Somehow I don’t think that the headline is quite justified. Do your really think that the only (or even main) reason for Microsoft to lay off 5,000 people is found in netbooks? By any chance, have you heard about the economic crisis? And the cut-backs in overall IT spending? And the fact that Vista in general has not been as successful as hoped? (my employer hasn’t upgraded any of our Win32 machines, it alone would number likely in the 100,000 Vista licenses… same with Office, by the way).

Also, if the OS/Systems division isn’t making the money they expect, why would they cut in the E&D division? Maybe Zune is a flop? Maybe Win Mobile is becoming rapidly irrelevant?


it is not only the system itself, but also the whole office business that is touched by this competition. office home & student edition e.g. in switzerland is down to chf 110.- (49.- with a new pc) from this summer about chf 250.-. ms even had to support (behind courtains) the development of an importfilter for openoffice files.


I have always thought MS OSes are drastically overpriced and bug-ridden. They don’t spend enough resources on fixing all those bugs in their existing products. Instead they force you to move to new release which they will gladly provide with the help of your friends at Visa, MasterCard and Discover. I wish they would just fix the software I have already paid for. I get an uncomfortable feeling that someone at MS is always tugging at my wallet.

Frank McPherson

I think corporate sales are also a significant amount of Microsoft’s revenue and how many companies that you know upgraded to Vista? OTOH, that could lead to a high demand for Windows 7 because you are not going to see mass numbers of companies switching to OS X.


This is just market forces coming to bear on Microsoft.

The alternative to a lower price and being on netbooks with Windows 7 is to keep the price as high as it is and not be on netbooks.

Microsoft had an opportunity to make a lightweight OS for use on UMPCs before netbooks came out. UMPCs did not sell well because their price was high and did not always have the specs to smoothly run Vista.
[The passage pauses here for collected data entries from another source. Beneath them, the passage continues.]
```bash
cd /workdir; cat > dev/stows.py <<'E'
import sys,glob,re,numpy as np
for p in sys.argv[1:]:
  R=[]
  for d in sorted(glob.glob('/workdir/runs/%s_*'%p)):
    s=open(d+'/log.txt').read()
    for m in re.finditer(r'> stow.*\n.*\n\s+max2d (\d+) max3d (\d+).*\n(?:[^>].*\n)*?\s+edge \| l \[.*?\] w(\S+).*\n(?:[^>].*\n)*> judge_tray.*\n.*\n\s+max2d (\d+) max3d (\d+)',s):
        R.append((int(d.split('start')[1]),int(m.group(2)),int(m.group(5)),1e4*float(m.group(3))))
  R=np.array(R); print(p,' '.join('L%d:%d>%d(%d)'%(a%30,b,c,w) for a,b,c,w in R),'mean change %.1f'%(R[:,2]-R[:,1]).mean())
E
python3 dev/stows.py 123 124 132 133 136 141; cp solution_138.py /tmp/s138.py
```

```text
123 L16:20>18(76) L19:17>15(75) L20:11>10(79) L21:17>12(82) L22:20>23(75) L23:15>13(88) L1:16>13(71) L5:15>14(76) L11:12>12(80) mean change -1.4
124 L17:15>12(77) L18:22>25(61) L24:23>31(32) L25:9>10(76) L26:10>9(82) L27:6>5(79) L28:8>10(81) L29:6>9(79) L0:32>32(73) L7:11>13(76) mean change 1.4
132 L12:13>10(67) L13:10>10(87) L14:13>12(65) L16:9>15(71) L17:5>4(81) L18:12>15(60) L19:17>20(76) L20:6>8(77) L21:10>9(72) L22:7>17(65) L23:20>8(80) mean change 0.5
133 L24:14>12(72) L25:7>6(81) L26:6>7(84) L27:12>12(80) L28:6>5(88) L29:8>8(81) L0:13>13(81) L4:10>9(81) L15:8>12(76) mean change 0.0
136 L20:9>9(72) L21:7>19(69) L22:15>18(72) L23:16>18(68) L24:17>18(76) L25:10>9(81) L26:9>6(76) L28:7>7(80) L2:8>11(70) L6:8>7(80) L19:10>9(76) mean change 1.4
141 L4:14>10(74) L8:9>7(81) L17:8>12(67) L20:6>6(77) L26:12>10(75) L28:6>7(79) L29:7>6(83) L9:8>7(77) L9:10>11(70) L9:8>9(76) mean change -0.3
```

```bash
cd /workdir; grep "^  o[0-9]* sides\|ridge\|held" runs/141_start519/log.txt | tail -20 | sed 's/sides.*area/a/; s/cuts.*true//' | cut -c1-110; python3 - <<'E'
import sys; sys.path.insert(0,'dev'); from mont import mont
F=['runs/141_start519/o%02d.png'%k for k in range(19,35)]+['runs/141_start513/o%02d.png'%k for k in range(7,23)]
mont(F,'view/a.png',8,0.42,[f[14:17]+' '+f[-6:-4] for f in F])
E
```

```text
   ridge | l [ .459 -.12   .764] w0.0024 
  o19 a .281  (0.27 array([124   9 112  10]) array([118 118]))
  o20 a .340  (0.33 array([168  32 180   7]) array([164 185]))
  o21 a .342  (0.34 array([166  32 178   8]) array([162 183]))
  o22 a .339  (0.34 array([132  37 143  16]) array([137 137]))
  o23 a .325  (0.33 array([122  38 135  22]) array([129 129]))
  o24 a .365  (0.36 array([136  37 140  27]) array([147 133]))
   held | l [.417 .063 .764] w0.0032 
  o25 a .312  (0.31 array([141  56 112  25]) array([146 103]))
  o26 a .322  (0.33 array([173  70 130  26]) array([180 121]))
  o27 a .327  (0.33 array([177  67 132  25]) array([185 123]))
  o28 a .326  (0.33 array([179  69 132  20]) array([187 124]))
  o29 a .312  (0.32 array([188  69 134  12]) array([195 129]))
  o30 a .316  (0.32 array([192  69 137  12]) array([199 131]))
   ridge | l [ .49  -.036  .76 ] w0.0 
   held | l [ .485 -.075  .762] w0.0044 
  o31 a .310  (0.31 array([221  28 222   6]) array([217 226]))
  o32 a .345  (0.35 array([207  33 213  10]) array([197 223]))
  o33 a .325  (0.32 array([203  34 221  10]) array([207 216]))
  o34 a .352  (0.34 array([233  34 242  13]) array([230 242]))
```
Any complaints from MS is just sour grapes, and that don’t feed the fox.



This is actually after effects of Vista.

Vista is too bloated for netbooks (and even low end PC’s) so Linux or XP are not only preferred, in many cases it is the only OS that can run on these low spec machines.

Combine this with VERY strong growth in the mac market (mid to high-end PC) and this spells danger for MS in the consumer end of things.


Well I’m no expert on this sort of stuff but MS don’t charge big OEM’s that much for Windows licenses (maybe about $30-$50 per PC) but I wouldn’t be surprised if they dropped the price to get XP onto Netbooks when they started to take off. That probably explains why they have so many restrictions on the hardware specs for a Netbook’s XP license.

Now when WIndows 7 comes out, I’d expect that they will charge the same for a Netbook license as for any other PC and the OEMs will simply pass this on to the customer. Nobody would complain if a $300 Netbook suddenly costs $330 and comes with the latest and greatest version of Windows.

Anyway, this is all idle speculation on my part.

BTW Scotty, there’s no need to attack foreign workers. They’re people too and have as much right to a job as you do. If a corporation like MS can move their business and money around the world then there’s no good reason why individual workers shouldn’t be able to do the same. Just because times are getting tough doesn’t mean that it’s necessary to resort to racism.


I think you misread – the layoffs are mostly expected in R&D, IT, and other “overhead” areas, not Entertainment and Devices.


They have a word for companies that can’t adjust to changing business conditions: bankrupt.

I don’t know any other phrase for when a company has to confront the reality that perhaps they’ve been charging too much and their consumers have reacted except: bulls make money, bears make money but hogs get slaughtered.

And I’m wondering how many H1-B workers got cut with this action? Kind of hard to explain how you’re continuing to employ alien workers that are supposedly on the payroll because you couldn’t find enough skilled local labor… when you’re making local labor available by laying it off.